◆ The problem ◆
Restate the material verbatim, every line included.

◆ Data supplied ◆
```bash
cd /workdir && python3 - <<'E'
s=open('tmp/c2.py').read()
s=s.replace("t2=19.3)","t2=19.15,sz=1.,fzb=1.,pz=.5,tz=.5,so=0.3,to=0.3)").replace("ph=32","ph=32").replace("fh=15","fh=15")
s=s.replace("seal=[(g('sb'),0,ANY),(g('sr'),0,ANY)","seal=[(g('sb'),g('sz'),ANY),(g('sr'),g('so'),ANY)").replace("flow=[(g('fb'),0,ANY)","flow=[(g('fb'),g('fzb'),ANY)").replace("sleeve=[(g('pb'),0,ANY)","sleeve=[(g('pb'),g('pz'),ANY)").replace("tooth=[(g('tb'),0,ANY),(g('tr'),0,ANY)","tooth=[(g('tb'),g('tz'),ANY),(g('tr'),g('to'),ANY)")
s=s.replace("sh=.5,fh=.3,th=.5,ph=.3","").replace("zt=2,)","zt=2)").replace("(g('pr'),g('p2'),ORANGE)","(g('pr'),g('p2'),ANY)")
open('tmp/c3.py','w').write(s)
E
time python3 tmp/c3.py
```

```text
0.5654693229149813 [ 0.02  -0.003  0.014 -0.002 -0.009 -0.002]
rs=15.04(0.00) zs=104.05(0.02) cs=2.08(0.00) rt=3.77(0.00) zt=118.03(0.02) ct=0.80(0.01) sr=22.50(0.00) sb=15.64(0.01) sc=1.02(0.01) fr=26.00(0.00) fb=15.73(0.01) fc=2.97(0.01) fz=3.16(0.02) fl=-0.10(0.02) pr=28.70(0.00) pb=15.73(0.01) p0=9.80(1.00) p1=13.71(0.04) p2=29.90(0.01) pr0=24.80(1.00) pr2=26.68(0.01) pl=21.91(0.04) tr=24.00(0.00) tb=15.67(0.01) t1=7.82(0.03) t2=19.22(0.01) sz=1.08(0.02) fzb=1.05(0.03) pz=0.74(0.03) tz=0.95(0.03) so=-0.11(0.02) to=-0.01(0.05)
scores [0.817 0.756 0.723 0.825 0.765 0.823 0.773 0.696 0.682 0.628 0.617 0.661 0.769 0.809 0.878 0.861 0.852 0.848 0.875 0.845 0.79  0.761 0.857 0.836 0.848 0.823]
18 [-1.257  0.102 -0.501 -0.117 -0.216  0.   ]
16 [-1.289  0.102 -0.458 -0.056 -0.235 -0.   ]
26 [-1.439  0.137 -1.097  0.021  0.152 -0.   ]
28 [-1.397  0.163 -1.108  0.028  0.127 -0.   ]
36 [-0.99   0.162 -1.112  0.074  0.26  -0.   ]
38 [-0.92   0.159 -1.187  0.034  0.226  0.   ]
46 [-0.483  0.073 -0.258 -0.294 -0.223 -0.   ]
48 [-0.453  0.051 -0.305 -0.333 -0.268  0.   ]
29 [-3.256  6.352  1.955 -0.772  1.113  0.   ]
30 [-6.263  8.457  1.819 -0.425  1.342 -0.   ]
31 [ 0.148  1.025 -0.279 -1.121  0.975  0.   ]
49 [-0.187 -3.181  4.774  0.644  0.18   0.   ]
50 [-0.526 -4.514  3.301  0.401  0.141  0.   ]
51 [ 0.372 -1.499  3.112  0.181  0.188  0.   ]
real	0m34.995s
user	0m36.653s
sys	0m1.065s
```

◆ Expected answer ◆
```bash
cd /workdir && python3 - <<'E'
s=open('tmp/c2.py').read()
s=s.replace("t2=19.3)","t2=19.15,sz=1.,fzb=1.,pz=.5,tz=.5,so=0.3,to=0.3)").replace("ph=32","ph=32").replace("fh=15","fh=15")
s=s.replace("seal=[(g('sb'),0,ANY),(g('sr'),0,ANY)","seal=[(g('sb'),g('sz'),ANY),(g('sr'),g('so'),ANY)").replace("flow=[(g('fb'),0,ANY)","flow=[(g('fb'),g('fzb'),ANY)").replace("sleeve=[(g('pb'),0,ANY)","sleeve=[(g('pb'),g('pz'),ANY)").replace("tooth=[(g('tb'),0,ANY),(g('tr'),0,ANY)","tooth=[(g('tb'),g('tz'),ANY),(g('tr'),g('to'),ANY)")
s=s.replace("sh=.5,fh=.3,th=.5,ph=.3","").replace("zt=2,)","zt=2)").replace("(g('pr'),g('p2'),ORANGE)","(g('pr'),g('p2'),ANY)")
open('tmp/c3.py','w').write(s)
E
time python3 tmp/c3.py
```

```text
0.5654693229149813 [ 0.02  -0.003  0.014 -0.002 -0.009 -0.002]
rs=15.04(0.00) zs=104.05(0.02) cs=2.08(0.00) rt=3.77(0.00) zt=118.03(0.02) ct=0.80(0.01) sr=22.50(0.00) sb=15.64(0.01) sc=1.02(0.01) fr=26.00(0.00) fb=15.73(0.01) fc=2.97(0.01) fz=3.16(0.02) fl=-0.10(0.02) pr=28.70(0.00) pb=15.73(0.01) p0=9.80(1.00) p1=13.71(0.04) p2=29.90(0.01) pr0=24.80(1.00) pr2=26.68(0.01) pl=21.91(0.04) tr=24.00(0.00) tb=15.67(0.01) t1=7.82(0.03) t2=19.22(0.01) sz=1.08(0.02) fzb=1.05(0.03) pz=0.74(0.03) tz=0.95(0.03) so=-0.11(0.02) to=-0.01(0.05)
scores [0.817 0.756 0.723 0.825 0.765 0.823 0.773 0.696 0.682 0.628 0.617 0.661 0.769 0.809 0.878 0.861 0.852 0.848 0.875 0.845 0.79  0.761 0.857 0.836 0.848 0.823]
18 [-1.257  0.102 -0.501 -0.117 -0.216  0.   ]
16 [-1.289  0.102 -0.458 -0.056 -0.235 -0.   ]
26 [-1.439  0.137 -1.097  0.021  0.152 -0.   ]
28 [-1.397  0.163 -1.108  0.028  0.127 -0.   ]
36 [-0.99   0.162 -1.112  0.074  0.26  -0.   ]
38 [-0.92   0.159 -1.187  0.034  0.226  0.   ]
46 [-0.483  0.073 -0.258 -0.294 -0.223 -0.   ]
48 [-0.453  0.051 -0.305 -0.333 -0.268  0.   ]
29 [-3.256  6.352  1.955 -0.772  1.113  0.   ]
30 [-6.263  8.457  1.819 -0.425  1.342 -0.   ]
31 [ 0.148  1.025 -0.279 -1.121  0.975  0.   ]
49 [-0.187 -3.181  4.774  0.644  0.18   0.   ]
50 [-0.526 -4.514  3.301  0.401  0.141  0.   ]
51 [ 0.372 -1.499  3.112  0.181  0.188  0.   ]
real	0m34.995s
user	0m36.653s
sys	0m1.065s
```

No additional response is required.